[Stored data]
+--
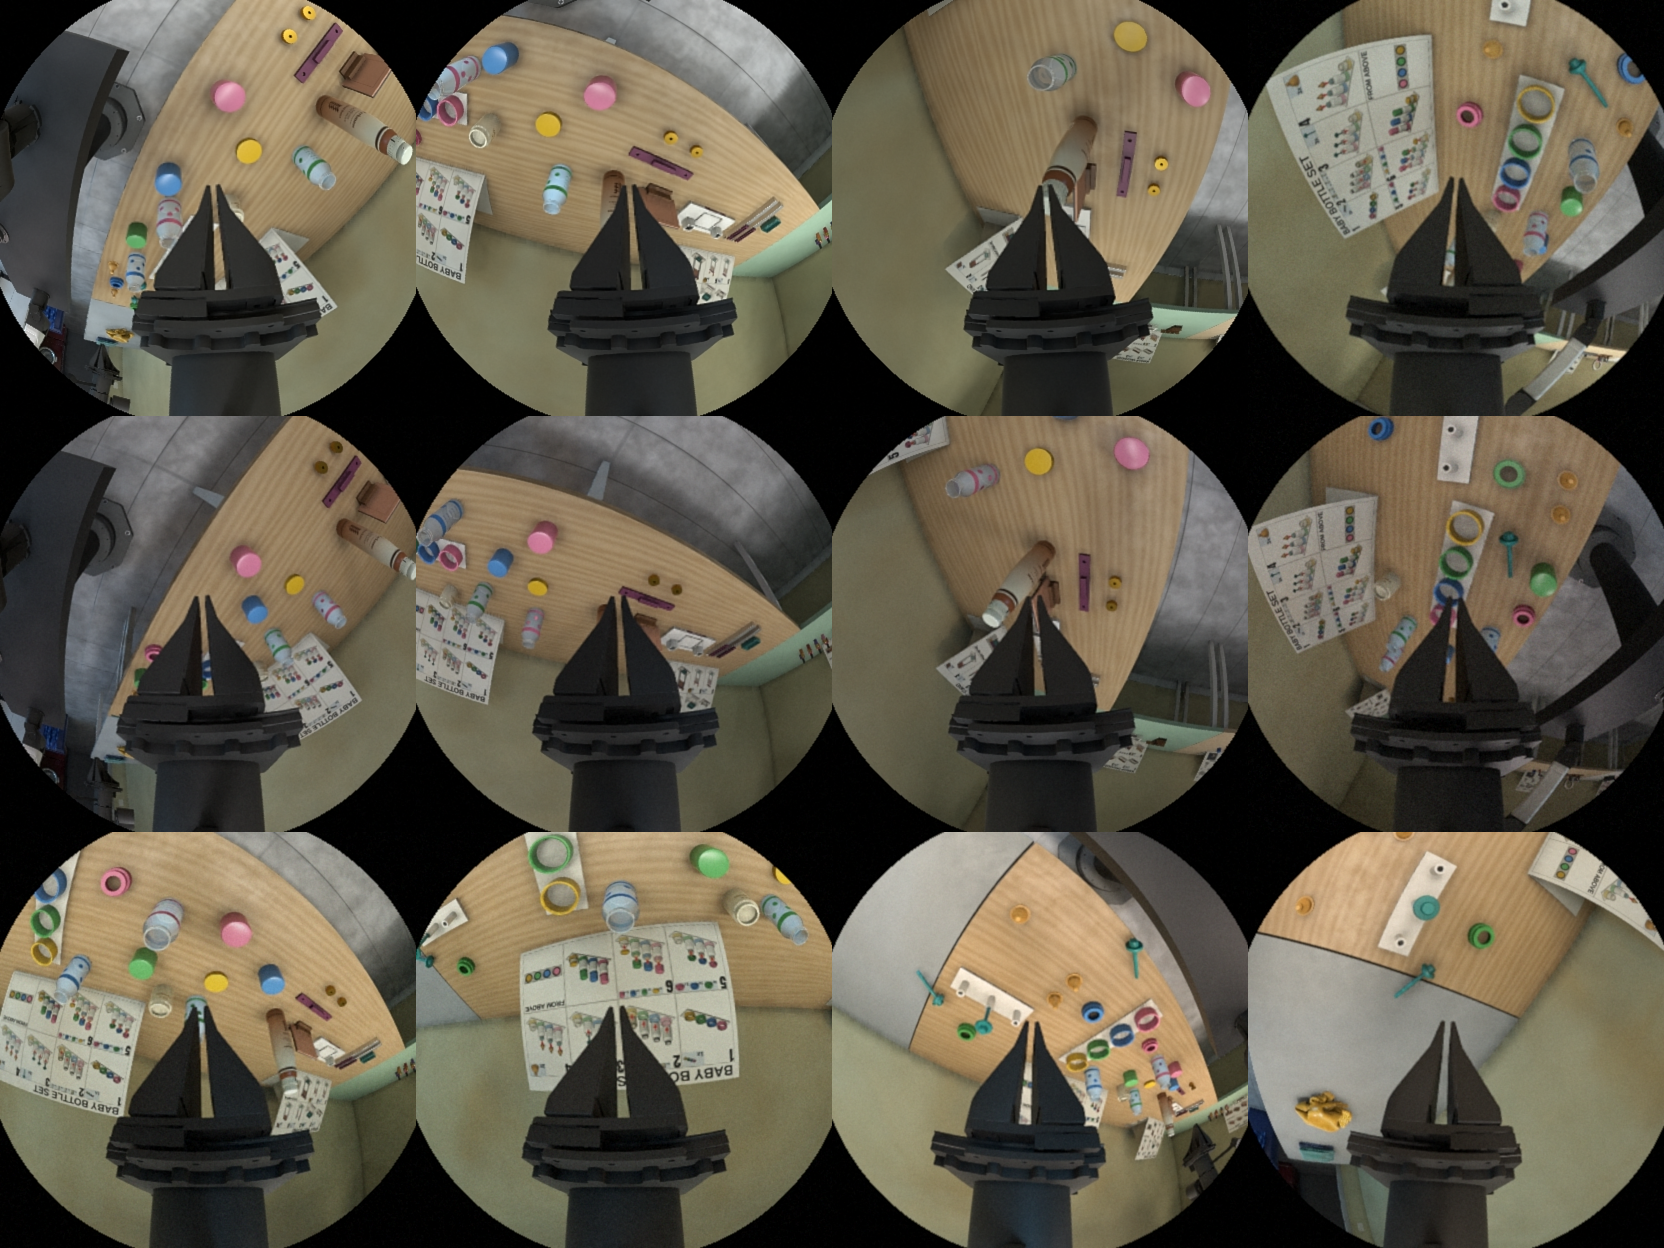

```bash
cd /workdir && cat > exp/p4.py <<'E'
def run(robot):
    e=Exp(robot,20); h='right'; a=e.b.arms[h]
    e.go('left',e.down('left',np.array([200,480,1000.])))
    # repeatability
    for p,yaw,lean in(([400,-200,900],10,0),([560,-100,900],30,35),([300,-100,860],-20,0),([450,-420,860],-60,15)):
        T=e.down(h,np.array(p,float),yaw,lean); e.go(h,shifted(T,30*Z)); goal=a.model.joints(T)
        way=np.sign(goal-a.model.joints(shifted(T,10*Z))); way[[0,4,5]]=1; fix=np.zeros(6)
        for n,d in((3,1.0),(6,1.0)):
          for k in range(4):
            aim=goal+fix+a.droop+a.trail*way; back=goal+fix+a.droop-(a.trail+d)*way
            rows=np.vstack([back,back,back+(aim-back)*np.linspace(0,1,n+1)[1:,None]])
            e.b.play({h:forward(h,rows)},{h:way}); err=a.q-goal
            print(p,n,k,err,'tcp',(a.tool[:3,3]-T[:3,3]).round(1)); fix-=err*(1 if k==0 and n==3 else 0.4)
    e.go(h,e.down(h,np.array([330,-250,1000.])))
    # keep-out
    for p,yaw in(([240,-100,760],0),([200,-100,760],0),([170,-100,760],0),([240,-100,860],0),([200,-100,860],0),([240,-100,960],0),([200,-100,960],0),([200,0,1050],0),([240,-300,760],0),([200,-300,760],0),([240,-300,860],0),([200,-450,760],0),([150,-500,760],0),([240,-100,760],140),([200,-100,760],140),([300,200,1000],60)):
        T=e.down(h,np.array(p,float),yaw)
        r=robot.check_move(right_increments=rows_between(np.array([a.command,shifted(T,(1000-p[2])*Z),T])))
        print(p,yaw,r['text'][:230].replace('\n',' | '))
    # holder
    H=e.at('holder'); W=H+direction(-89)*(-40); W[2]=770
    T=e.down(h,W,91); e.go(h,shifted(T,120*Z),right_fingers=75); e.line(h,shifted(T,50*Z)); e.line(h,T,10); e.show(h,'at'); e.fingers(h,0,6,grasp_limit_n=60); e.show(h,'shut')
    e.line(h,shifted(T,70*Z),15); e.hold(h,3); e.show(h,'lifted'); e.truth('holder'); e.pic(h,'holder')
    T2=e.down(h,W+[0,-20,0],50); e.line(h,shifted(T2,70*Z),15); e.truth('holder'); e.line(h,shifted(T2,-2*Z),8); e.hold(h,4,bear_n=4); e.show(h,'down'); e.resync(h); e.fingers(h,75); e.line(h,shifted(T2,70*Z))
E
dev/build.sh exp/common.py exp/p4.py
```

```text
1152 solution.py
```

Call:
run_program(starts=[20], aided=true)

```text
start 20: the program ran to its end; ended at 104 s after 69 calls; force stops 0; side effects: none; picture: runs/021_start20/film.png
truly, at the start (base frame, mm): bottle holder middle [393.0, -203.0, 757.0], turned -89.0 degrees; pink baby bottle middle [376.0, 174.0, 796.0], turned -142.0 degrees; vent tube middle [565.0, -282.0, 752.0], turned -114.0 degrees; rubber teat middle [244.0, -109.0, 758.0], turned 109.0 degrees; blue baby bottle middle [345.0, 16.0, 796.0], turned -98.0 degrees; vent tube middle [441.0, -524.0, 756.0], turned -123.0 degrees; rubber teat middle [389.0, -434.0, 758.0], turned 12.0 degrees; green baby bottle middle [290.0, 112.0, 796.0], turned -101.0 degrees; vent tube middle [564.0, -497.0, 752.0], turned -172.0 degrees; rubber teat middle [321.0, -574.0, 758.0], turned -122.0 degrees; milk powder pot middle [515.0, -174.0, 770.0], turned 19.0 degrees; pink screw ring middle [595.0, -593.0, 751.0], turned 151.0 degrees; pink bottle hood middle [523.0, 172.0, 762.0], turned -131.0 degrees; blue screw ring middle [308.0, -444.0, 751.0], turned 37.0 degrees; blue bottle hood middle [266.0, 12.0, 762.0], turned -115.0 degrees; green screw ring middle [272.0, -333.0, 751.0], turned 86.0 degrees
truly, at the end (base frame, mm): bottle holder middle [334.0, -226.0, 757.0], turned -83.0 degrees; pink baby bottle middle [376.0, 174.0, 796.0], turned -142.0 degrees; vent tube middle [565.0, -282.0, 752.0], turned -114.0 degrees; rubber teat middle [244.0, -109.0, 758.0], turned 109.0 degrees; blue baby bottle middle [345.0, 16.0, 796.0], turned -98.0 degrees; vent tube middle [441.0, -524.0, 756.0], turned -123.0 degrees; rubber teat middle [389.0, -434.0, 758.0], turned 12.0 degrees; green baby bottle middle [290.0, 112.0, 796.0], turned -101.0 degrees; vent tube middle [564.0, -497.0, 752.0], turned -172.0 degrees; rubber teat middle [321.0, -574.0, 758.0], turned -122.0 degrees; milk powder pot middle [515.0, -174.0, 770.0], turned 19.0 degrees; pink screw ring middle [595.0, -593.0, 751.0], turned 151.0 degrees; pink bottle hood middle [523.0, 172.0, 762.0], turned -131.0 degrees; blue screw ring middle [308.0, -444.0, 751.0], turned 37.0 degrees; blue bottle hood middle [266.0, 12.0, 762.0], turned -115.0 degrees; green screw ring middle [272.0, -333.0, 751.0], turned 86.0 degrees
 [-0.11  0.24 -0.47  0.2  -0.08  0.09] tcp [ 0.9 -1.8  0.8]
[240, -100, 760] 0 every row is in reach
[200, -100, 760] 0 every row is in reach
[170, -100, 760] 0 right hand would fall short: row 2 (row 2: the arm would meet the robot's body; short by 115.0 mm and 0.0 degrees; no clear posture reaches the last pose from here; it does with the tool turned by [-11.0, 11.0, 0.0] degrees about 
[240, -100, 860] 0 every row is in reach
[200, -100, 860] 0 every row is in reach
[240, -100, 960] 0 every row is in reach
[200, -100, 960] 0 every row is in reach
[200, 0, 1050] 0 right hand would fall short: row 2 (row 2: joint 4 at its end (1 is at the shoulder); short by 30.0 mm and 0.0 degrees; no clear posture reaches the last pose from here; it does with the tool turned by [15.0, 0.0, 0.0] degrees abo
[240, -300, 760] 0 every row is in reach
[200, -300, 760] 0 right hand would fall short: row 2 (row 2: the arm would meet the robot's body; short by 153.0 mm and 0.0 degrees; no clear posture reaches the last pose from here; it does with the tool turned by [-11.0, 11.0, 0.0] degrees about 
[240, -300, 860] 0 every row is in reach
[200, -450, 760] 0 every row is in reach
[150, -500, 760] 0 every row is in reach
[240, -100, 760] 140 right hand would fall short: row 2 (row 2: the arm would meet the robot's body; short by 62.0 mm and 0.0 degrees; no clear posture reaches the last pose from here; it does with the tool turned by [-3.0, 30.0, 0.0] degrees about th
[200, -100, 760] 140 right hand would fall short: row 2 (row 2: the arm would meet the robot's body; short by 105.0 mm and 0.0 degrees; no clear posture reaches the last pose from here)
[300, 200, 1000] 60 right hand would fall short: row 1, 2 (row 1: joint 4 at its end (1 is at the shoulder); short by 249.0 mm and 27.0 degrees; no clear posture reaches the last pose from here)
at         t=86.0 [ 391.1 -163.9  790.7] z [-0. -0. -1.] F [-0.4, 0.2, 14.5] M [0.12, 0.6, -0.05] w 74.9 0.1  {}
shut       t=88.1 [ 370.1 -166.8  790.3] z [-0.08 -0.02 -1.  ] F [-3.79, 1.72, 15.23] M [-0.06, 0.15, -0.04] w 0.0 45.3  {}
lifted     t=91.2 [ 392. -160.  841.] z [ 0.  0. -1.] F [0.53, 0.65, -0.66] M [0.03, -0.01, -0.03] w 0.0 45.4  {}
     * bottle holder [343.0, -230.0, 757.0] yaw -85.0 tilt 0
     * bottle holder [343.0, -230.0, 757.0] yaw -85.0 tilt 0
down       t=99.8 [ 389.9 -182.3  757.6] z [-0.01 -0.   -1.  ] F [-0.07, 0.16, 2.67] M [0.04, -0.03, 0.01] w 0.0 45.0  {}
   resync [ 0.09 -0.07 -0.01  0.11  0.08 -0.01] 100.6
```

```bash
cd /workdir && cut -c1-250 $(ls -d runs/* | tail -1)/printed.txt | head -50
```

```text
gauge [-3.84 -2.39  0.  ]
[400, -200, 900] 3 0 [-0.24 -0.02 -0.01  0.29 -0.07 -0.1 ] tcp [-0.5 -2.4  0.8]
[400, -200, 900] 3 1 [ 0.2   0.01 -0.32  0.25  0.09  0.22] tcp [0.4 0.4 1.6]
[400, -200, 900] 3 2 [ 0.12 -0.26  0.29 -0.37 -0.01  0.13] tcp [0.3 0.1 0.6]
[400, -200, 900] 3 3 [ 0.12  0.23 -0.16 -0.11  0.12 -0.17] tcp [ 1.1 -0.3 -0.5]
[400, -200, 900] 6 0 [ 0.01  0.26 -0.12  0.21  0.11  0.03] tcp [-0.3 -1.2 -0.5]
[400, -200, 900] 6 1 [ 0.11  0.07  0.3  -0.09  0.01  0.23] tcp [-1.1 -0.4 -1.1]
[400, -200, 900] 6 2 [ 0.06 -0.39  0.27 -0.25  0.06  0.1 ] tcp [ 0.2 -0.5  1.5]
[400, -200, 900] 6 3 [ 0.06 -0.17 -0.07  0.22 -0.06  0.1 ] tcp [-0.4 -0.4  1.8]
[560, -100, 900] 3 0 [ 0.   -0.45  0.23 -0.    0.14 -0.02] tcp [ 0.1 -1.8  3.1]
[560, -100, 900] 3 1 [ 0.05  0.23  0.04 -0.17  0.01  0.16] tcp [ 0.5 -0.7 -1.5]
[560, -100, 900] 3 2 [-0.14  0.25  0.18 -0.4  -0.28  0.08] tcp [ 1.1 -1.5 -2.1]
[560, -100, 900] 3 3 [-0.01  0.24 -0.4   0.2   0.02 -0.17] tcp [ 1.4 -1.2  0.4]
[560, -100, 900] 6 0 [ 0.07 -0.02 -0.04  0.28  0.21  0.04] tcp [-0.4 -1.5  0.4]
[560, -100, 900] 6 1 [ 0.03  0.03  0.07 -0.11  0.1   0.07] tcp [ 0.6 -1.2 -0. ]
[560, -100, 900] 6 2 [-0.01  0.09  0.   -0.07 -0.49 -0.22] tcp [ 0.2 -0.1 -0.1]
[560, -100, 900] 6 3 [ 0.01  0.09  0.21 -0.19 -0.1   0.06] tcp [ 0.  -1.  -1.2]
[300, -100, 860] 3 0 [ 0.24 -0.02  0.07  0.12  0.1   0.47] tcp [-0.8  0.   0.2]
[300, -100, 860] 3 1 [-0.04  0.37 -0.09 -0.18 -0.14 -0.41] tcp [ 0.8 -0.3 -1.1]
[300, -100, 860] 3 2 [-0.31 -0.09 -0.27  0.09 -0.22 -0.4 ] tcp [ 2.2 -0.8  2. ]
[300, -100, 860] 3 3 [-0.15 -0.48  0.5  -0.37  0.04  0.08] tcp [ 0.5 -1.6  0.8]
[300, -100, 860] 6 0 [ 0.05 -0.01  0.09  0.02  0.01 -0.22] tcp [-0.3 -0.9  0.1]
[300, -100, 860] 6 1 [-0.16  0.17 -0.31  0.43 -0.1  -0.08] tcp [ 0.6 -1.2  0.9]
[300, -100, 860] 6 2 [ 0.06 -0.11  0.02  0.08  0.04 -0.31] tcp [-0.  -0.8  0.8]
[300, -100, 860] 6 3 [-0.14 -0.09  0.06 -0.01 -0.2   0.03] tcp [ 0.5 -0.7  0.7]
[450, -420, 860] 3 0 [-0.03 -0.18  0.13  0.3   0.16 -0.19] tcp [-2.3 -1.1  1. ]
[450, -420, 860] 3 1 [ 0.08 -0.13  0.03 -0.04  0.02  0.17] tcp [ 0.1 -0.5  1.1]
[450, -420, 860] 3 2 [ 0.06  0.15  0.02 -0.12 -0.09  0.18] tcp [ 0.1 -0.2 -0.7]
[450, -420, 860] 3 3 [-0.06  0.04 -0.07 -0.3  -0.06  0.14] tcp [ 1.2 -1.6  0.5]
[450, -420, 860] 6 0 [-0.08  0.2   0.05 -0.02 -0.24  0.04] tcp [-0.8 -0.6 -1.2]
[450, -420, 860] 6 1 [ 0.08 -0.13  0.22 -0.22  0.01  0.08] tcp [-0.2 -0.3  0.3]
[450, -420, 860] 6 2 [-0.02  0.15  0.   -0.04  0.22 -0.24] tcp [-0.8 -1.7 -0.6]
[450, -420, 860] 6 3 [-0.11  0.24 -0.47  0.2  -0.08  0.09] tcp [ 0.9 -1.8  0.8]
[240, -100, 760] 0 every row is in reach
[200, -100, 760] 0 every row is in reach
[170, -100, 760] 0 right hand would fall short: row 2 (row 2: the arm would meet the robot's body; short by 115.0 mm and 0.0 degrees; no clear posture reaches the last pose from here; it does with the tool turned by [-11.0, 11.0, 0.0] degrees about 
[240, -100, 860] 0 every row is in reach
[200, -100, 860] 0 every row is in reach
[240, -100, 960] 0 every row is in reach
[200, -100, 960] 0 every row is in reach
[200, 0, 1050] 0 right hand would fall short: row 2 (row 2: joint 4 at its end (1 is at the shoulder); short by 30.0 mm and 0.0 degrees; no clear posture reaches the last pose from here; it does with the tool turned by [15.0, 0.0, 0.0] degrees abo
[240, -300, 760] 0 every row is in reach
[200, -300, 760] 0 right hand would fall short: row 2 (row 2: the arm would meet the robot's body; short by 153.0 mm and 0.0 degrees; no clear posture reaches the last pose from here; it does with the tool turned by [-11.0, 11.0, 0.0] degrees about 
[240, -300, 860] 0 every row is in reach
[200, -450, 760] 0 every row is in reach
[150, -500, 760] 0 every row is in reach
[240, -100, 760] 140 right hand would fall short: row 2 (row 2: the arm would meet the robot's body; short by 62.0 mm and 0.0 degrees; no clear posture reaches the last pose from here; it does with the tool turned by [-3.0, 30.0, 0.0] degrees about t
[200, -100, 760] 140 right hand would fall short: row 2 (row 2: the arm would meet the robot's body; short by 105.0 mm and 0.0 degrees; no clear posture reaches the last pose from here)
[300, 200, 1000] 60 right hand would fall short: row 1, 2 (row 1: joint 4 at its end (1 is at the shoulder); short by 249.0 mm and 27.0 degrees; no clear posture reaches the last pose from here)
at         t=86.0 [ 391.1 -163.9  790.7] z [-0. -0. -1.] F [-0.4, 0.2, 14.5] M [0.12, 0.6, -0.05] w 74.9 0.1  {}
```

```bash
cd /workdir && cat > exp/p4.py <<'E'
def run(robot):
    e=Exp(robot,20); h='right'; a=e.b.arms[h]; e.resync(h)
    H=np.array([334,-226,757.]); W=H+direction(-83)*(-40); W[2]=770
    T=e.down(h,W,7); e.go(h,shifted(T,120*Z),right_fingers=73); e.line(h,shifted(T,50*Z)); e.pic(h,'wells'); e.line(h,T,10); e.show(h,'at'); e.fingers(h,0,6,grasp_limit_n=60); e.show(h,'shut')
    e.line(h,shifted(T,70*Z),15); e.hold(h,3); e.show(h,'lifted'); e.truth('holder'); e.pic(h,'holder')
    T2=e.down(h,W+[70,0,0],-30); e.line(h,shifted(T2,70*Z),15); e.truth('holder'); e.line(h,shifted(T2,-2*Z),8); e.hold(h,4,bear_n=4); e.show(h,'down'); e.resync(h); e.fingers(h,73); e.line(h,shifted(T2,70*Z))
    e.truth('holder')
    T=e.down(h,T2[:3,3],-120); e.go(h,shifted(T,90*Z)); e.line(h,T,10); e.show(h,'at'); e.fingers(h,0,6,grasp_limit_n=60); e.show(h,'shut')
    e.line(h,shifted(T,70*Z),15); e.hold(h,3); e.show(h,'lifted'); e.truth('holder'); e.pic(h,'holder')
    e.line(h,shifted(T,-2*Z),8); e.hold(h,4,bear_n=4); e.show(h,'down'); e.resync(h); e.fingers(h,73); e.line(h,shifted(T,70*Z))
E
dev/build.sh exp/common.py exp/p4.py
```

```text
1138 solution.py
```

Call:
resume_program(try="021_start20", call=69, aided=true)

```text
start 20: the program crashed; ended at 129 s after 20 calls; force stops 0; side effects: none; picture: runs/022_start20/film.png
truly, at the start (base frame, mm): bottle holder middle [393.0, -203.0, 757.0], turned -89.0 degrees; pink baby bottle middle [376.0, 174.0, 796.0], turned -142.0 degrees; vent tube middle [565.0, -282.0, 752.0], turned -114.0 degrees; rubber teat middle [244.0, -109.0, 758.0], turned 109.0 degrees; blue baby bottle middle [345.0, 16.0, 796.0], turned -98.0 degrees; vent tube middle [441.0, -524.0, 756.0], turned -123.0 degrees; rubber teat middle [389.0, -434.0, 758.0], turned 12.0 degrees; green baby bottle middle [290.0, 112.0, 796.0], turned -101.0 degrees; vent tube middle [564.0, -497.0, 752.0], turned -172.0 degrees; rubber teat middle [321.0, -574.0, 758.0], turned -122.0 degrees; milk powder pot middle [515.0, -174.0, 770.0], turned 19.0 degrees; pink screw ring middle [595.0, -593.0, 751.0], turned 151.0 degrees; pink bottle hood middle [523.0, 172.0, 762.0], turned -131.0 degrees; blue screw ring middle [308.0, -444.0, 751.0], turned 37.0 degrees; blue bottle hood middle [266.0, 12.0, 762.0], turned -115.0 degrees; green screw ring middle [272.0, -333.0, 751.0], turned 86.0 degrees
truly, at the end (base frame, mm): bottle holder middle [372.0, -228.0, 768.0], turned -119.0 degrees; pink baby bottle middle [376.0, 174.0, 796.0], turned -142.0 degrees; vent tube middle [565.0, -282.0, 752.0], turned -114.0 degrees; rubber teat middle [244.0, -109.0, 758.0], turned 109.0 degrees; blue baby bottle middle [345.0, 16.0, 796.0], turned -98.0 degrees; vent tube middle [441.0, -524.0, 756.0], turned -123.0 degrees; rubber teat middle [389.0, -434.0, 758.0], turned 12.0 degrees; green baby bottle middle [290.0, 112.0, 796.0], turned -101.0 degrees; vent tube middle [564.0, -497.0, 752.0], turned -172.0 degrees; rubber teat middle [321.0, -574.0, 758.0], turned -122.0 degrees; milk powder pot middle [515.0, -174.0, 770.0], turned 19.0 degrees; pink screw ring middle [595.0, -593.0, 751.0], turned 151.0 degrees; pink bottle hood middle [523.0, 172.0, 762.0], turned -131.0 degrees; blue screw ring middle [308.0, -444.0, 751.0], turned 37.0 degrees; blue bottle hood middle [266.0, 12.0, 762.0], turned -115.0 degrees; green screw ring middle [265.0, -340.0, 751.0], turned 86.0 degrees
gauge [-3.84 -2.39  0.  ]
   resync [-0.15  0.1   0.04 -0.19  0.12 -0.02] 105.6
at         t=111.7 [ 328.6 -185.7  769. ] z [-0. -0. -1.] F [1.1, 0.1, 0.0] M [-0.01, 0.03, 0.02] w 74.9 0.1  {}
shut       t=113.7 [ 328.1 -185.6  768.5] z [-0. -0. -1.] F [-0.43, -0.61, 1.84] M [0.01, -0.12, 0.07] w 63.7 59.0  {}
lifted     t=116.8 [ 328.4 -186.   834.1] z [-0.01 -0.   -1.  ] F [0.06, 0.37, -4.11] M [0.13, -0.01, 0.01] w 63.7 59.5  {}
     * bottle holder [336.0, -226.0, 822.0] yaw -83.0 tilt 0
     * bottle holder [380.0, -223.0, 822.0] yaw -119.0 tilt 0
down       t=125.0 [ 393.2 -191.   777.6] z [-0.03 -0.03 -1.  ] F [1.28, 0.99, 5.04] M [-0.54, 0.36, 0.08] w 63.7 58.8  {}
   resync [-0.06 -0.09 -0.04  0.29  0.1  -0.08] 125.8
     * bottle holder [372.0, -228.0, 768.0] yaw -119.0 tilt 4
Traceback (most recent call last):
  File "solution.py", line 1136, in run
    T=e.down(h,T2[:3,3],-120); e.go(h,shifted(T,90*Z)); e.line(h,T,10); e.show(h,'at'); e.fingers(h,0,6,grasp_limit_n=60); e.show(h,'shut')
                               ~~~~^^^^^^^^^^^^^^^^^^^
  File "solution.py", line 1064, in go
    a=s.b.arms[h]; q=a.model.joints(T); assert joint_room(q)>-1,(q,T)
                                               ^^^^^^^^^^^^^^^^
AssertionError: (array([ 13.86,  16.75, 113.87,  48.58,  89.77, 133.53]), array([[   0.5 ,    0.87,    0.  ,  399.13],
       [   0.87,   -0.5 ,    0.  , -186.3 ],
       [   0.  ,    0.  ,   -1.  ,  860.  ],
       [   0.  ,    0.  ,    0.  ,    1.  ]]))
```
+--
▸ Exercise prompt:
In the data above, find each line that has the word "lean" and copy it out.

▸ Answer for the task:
    for p,yaw,lean in(([400,-200,900],10,0),([560,-100,900],30,35),([300,-100,860],-20,0),([450,-420,860],-60,15)):
        T=e.down(h,np.array(p,float),yaw,lean); e.go(h,shifted(T,30*Z)); goal=a.model.joints(T)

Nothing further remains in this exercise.